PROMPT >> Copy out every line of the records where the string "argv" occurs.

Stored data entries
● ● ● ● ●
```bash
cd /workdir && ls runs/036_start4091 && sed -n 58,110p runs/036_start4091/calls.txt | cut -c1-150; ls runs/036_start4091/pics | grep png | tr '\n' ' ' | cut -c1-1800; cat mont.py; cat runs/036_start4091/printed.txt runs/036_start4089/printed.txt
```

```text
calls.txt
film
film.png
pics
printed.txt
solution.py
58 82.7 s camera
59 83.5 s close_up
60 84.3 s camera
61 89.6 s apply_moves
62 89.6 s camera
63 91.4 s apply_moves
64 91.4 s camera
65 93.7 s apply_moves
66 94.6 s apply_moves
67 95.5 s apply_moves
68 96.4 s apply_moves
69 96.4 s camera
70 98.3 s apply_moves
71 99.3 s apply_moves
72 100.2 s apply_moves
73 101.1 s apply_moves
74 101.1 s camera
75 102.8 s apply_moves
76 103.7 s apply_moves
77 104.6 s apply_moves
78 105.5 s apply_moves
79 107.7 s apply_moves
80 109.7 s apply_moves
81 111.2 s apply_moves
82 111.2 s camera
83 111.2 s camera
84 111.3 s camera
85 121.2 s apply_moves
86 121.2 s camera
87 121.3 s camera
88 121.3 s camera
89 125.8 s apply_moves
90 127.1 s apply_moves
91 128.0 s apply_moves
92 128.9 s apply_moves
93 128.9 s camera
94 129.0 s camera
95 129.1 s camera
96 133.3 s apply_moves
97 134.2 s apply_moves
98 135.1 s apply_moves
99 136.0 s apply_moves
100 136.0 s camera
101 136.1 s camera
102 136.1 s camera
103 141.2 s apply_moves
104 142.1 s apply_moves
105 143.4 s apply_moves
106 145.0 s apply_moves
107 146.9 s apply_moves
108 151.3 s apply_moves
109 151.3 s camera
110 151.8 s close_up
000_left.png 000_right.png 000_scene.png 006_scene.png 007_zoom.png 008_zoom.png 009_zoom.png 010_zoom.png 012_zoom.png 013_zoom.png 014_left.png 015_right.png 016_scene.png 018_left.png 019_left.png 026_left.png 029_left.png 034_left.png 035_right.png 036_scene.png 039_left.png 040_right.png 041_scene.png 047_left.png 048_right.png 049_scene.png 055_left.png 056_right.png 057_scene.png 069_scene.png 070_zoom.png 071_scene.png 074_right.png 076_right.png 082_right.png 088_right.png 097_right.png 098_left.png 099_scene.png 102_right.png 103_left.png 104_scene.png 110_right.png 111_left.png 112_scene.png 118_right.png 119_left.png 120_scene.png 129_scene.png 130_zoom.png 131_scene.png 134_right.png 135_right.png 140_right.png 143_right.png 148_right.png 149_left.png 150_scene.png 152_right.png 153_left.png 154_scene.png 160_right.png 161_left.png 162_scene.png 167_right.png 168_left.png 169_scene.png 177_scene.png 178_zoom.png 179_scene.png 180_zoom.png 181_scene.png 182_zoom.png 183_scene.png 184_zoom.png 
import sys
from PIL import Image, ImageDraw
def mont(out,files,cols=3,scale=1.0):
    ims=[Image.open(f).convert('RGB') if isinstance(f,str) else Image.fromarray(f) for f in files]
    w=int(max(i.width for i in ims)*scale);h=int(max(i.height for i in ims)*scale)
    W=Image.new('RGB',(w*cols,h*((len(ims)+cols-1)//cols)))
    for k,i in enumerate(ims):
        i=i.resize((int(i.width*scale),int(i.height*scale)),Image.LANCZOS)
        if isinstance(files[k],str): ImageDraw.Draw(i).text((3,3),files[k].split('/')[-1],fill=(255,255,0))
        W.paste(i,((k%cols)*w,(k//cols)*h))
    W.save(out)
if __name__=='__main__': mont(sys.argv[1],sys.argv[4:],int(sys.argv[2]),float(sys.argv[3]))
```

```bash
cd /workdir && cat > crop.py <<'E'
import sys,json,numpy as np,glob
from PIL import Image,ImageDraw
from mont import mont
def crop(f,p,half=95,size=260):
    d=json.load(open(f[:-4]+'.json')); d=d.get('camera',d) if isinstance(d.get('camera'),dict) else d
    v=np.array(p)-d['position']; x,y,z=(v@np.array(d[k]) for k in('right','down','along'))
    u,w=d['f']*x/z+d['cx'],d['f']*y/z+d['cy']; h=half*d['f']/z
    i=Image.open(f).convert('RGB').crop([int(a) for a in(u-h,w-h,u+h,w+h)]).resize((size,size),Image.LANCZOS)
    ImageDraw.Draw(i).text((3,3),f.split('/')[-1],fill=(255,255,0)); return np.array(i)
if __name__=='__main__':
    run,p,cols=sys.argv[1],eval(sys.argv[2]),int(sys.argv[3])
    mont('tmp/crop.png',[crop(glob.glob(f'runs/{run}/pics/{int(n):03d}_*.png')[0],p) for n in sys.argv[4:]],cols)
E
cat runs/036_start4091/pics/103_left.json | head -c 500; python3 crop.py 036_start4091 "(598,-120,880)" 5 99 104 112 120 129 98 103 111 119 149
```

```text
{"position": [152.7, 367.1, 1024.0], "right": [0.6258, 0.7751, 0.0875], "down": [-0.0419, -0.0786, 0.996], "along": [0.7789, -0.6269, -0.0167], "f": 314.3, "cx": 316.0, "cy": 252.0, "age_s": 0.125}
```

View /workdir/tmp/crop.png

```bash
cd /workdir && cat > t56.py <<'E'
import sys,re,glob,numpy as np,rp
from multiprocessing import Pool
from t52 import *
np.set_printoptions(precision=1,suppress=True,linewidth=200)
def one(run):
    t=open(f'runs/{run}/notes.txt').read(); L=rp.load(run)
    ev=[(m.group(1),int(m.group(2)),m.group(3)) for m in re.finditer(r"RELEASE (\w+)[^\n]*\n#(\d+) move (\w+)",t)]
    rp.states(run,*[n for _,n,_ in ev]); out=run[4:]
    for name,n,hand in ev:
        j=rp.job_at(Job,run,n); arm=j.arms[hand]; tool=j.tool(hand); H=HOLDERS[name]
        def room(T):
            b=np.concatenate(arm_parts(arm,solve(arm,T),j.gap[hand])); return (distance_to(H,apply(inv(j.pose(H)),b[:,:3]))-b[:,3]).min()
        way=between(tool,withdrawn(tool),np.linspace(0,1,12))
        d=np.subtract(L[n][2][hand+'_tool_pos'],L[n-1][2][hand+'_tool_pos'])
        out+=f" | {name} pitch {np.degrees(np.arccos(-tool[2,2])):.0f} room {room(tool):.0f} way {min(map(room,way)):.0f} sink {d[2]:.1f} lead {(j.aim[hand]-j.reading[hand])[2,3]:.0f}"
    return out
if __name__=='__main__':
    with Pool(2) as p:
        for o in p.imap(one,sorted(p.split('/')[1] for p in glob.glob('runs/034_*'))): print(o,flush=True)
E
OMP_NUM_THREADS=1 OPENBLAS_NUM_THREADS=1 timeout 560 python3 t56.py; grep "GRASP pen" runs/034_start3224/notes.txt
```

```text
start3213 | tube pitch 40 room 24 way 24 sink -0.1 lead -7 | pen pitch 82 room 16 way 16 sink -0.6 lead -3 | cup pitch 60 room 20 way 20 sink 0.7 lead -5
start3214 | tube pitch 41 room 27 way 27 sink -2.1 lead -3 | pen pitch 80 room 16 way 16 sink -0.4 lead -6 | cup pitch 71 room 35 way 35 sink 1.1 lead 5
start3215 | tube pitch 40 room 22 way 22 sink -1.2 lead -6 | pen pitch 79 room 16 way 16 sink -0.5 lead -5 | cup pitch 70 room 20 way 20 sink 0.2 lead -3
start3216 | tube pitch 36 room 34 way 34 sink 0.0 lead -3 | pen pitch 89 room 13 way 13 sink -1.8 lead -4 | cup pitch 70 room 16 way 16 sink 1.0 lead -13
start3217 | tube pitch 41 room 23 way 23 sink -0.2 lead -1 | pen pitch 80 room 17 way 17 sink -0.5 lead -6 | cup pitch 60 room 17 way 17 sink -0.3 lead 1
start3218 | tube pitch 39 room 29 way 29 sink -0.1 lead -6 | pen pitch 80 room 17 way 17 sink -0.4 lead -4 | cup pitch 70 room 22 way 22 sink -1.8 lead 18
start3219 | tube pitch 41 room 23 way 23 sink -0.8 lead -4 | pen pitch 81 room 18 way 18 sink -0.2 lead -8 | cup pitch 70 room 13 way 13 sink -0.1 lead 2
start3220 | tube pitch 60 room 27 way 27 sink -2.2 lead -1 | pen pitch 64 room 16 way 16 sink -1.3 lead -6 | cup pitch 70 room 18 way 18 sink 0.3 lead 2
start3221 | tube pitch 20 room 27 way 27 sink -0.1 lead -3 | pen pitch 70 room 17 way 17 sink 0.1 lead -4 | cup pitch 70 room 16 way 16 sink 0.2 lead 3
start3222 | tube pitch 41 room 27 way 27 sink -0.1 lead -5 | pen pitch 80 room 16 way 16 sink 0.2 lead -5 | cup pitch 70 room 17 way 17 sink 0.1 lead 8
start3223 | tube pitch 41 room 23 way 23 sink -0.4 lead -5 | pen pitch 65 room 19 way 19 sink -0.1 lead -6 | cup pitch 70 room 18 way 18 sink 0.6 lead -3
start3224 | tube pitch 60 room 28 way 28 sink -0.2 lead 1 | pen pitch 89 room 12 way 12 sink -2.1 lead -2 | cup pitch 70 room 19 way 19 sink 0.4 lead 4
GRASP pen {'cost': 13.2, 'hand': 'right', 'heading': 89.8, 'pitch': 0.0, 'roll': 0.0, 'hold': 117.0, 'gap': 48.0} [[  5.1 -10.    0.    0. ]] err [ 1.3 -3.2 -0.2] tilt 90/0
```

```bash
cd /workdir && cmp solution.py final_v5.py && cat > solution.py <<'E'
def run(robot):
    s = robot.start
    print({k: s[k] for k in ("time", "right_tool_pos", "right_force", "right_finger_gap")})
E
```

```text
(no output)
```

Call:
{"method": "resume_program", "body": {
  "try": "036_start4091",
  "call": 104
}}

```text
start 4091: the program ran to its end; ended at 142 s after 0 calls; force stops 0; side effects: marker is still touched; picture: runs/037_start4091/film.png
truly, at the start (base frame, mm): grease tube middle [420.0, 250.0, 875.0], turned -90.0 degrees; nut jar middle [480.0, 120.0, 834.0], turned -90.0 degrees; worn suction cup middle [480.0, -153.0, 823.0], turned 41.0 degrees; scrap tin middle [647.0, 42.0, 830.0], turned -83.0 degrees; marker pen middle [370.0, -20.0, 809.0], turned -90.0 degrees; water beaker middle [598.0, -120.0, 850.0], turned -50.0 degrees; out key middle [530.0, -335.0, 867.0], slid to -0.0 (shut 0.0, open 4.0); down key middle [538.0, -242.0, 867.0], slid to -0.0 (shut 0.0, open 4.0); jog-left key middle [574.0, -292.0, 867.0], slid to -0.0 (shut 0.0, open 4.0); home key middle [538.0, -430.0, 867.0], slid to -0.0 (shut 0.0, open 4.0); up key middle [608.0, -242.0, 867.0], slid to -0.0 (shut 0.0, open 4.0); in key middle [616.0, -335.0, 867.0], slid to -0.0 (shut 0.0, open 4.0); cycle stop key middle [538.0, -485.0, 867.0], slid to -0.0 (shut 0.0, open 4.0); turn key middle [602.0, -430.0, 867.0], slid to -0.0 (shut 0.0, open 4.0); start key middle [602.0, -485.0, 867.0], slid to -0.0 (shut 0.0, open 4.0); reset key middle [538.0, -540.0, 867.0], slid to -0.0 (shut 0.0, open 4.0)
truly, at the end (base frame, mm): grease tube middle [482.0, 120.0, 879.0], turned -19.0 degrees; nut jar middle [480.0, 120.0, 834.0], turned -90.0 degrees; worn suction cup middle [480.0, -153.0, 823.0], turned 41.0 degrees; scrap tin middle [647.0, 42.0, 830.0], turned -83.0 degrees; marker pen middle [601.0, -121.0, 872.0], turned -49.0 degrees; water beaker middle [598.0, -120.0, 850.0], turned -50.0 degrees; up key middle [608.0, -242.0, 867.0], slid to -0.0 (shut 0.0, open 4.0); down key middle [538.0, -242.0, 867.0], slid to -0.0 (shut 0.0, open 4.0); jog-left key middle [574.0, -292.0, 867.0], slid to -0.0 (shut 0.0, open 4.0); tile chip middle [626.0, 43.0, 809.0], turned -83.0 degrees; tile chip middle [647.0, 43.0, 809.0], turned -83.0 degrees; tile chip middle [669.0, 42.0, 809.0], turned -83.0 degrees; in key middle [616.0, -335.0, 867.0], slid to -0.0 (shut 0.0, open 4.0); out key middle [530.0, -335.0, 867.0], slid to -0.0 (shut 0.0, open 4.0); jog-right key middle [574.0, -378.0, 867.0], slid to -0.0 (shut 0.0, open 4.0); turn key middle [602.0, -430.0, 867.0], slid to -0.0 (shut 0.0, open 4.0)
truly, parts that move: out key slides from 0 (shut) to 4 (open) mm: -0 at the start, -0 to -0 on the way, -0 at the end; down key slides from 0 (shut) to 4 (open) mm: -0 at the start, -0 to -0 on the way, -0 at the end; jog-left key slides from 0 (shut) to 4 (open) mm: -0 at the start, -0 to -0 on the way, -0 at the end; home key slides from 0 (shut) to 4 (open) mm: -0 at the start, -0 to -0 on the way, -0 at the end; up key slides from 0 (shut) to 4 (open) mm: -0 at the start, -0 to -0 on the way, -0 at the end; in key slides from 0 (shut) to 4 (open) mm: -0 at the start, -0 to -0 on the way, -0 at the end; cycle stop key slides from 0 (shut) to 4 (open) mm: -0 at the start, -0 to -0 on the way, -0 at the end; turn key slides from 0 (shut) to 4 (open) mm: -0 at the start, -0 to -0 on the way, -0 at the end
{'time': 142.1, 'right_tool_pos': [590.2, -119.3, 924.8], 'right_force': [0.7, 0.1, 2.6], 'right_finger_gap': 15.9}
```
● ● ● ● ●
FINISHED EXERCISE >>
if __name__=='__main__': mont(sys.argv[1],sys.argv[4:],int(sys.argv[2]),float(sys.argv[3]))
    run,p,cols=sys.argv[1],eval(sys.argv[2]),int(sys.argv[3])
    mont('tmp/crop.png',[crop(glob.glob(f'runs/{run}/pics/{int(n):03d}_*.png')[0],p) for n in sys.argv[4:]],cols)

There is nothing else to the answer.